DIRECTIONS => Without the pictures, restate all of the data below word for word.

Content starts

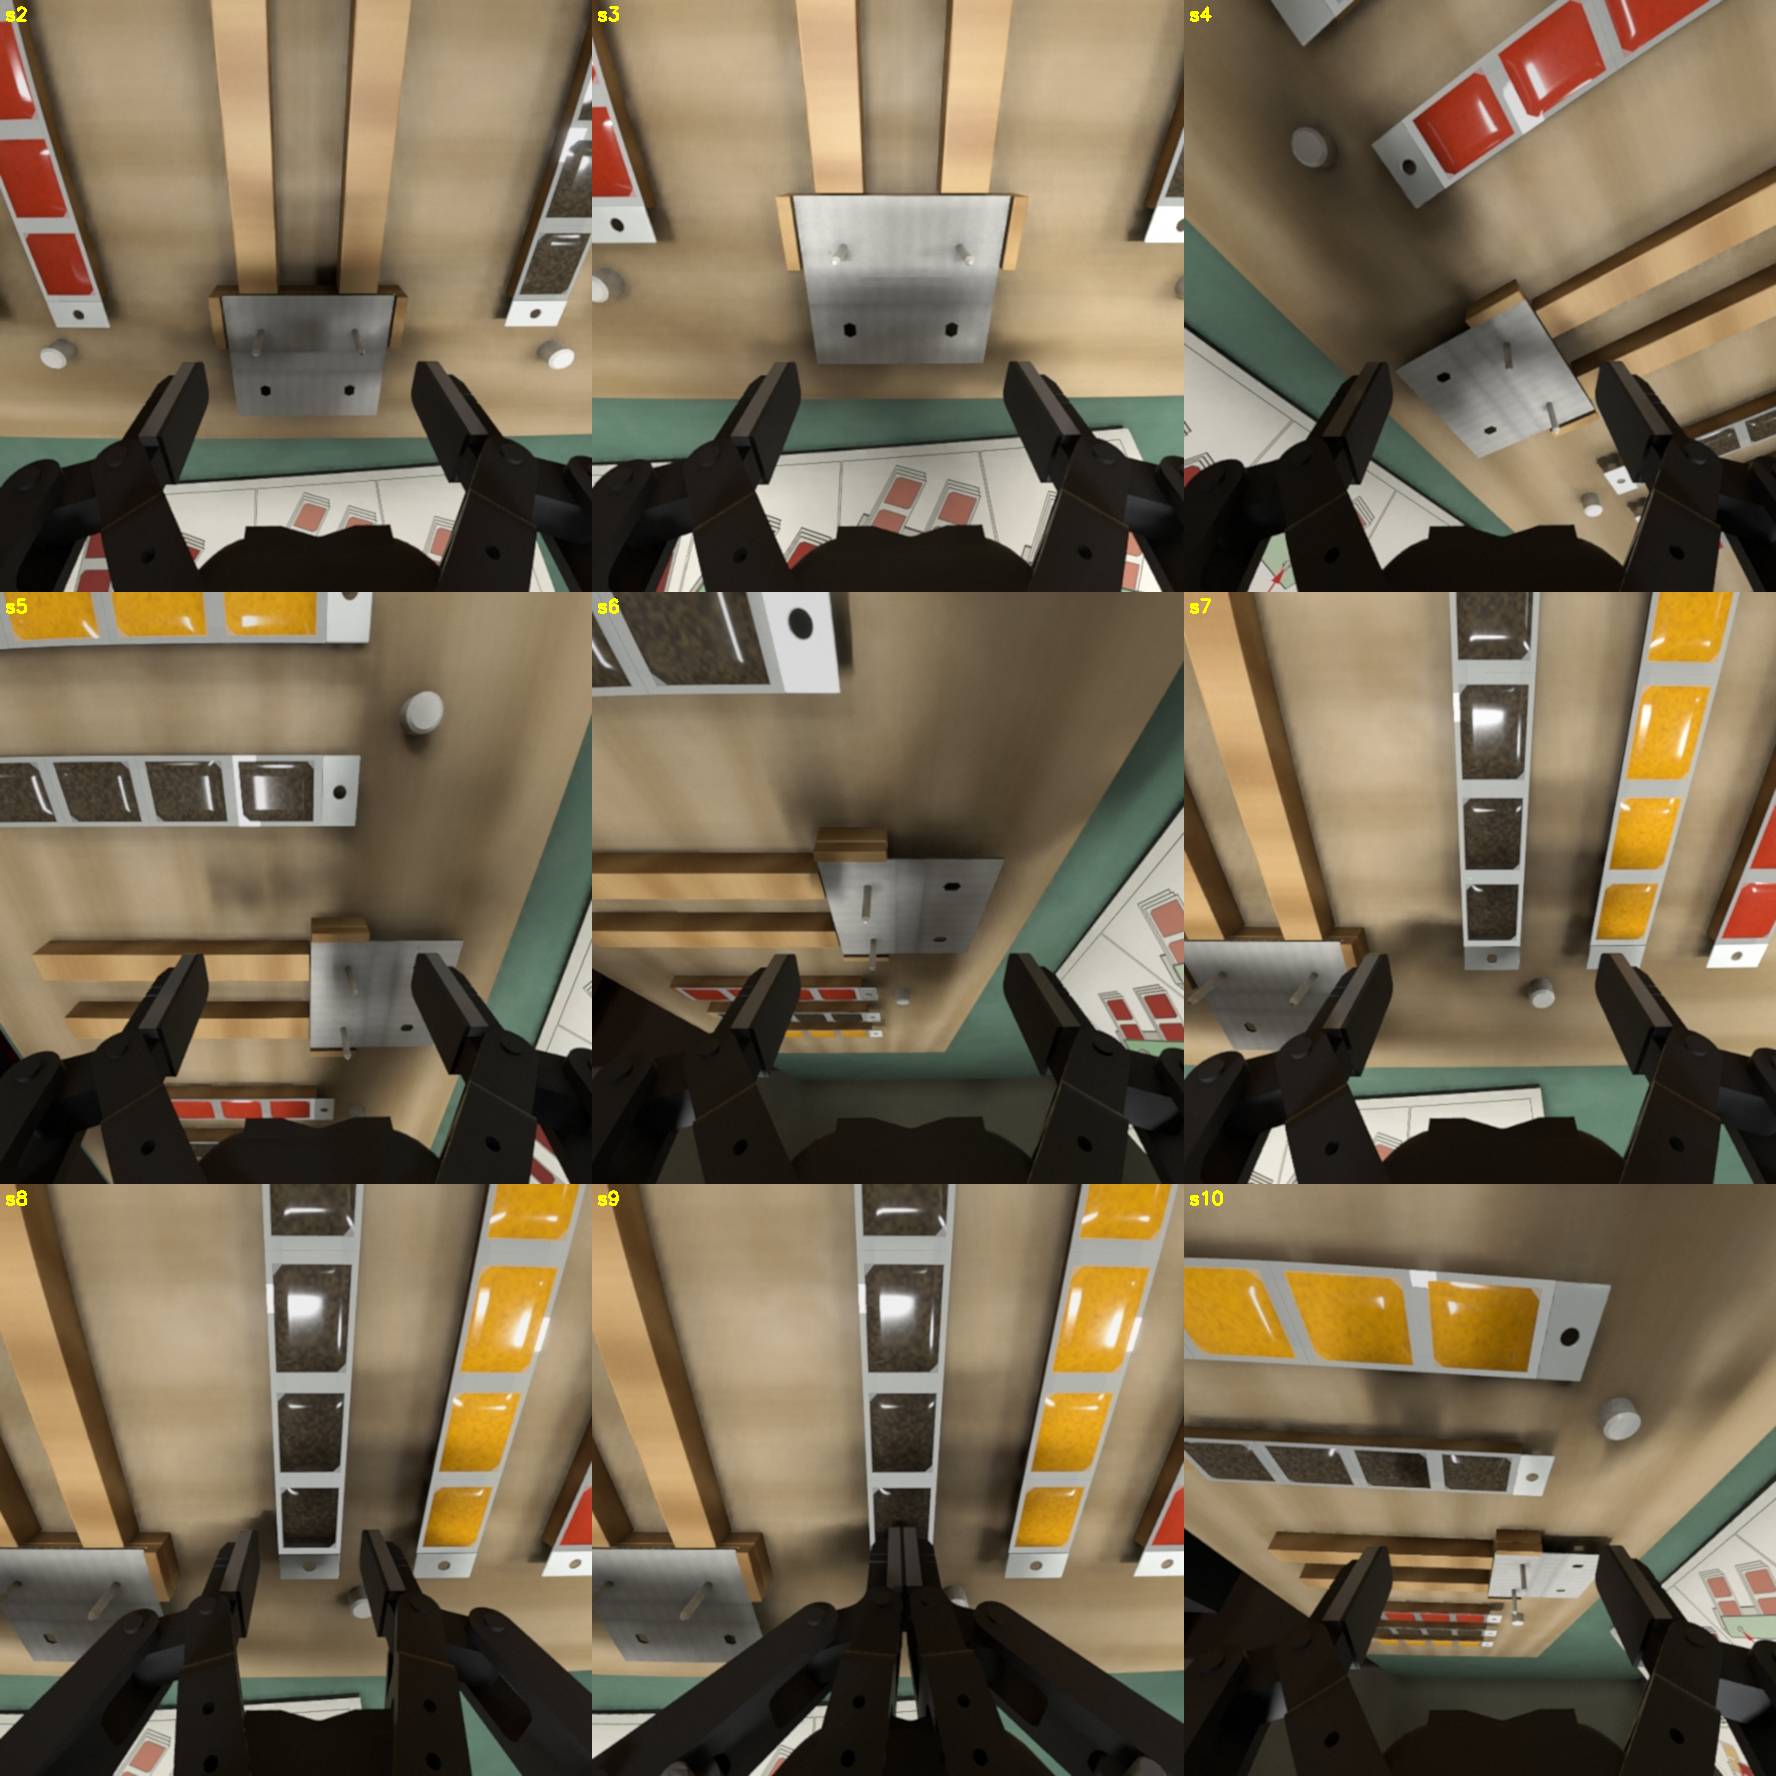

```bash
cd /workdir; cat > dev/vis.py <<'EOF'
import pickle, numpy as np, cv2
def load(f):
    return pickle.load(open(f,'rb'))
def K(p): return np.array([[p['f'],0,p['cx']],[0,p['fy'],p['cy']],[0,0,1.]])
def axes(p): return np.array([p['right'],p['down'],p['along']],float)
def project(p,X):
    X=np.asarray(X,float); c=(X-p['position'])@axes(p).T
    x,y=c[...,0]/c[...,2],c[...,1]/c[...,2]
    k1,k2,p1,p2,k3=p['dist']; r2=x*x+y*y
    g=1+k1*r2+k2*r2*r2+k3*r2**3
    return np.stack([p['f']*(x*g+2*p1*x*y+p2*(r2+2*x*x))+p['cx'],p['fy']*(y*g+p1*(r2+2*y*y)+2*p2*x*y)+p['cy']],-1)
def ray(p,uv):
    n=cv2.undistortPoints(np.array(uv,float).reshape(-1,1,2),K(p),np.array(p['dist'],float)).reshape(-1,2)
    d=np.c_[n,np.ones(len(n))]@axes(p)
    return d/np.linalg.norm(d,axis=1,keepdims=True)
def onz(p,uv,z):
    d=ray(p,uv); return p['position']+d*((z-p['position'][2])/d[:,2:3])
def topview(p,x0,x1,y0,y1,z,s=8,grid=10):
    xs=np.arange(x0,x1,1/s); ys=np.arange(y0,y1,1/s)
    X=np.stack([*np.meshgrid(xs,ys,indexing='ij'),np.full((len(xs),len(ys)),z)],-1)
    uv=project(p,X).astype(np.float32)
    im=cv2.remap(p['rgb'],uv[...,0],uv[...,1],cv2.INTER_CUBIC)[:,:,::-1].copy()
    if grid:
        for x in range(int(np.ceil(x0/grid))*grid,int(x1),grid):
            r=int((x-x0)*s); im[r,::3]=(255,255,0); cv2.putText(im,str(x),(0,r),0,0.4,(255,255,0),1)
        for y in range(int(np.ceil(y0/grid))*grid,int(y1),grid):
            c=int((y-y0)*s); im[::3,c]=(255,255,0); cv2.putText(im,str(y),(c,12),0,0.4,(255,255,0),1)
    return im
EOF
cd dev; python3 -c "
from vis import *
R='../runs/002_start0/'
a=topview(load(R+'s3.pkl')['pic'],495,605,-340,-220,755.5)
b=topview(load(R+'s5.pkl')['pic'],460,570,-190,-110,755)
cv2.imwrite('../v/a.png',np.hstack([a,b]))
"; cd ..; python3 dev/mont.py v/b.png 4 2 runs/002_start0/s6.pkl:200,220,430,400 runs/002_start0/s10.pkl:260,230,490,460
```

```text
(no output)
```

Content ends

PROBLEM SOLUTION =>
```bash
cd /workdir; cat > dev/vis.py <<'EOF'
import pickle, numpy as np, cv2
def load(f):
    return pickle.load(open(f,'rb'))
def K(p): return np.array([[p['f'],0,p['cx']],[0,p['fy'],p['cy']],[0,0,1.]])
def axes(p): return np.array([p['right'],p['down'],p['along']],float)
def project(p,X):
    X=np.asarray(X,float); c=(X-p['position'])@axes(p).T
    x,y=c[...,0]/c[...,2],c[...,1]/c[...,2]
    k1,k2,p1,p2,k3=p['dist']; r2=x*x+y*y
    g=1+k1*r2+k2*r2*r2+k3*r2**3
    return np.stack([p['f']*(x*g+2*p1*x*y+p2*(r2+2*x*x))+p['cx'],p['fy']*(y*g+p1*(r2+2*y*y)+2*p2*x*y)+p['cy']],-1)
def ray(p,uv):
    n=cv2.undistortPoints(np.array(uv,float).reshape(-1,1,2),K(p),np.array(p['dist'],float)).reshape(-1,2)
    d=np.c_[n,np.ones(len(n))]@axes(p)
    return d/np.linalg.norm(d,axis=1,keepdims=True)
def onz(p,uv,z):
    d=ray(p,uv); return p['position']+d*((z-p['position'][2])/d[:,2:3])
def topview(p,x0,x1,y0,y1,z,s=8,grid=10):
    xs=np.arange(x0,x1,1/s); ys=np.arange(y0,y1,1/s)
    X=np.stack([*np.meshgrid(xs,ys,indexing='ij'),np.full((len(xs),len(ys)),z)],-1)
    uv=project(p,X).astype(np.float32)
    im=cv2.remap(p['rgb'],uv[...,0],uv[...,1],cv2.INTER_CUBIC)[:,:,::-1].copy()
    if grid:
        for x in range(int(np.ceil(x0/grid))*grid,int(x1),grid):
            r=int((x-x0)*s); im[r,::3]=(255,255,0); cv2.putText(im,str(x),(0,r),0,0.4,(255,255,0),1)
        for y in range(int(np.ceil(y0/grid))*grid,int(y1),grid):
            c=int((y-y0)*s); im[::3,c]=(255,255,0); cv2.putText(im,str(y),(c,12),0,0.4,(255,255,0),1)
    return im
EOF
cd dev; python3 -c "
from vis import *
R='../runs/002_start0/'
a=topview(load(R+'s3.pkl')['pic'],495,605,-340,-220,755.5)
b=topview(load(R+'s5.pkl')['pic'],460,570,-190,-110,755)
cv2.imwrite('../v/a.png',np.hstack([a,b]))
"; cd ..; python3 dev/mont.py v/b.png 4 2 runs/002_start0/s6.pkl:200,220,430,400 runs/002_start0/s10.pkl:260,230,490,460
```

```text
(no output)
```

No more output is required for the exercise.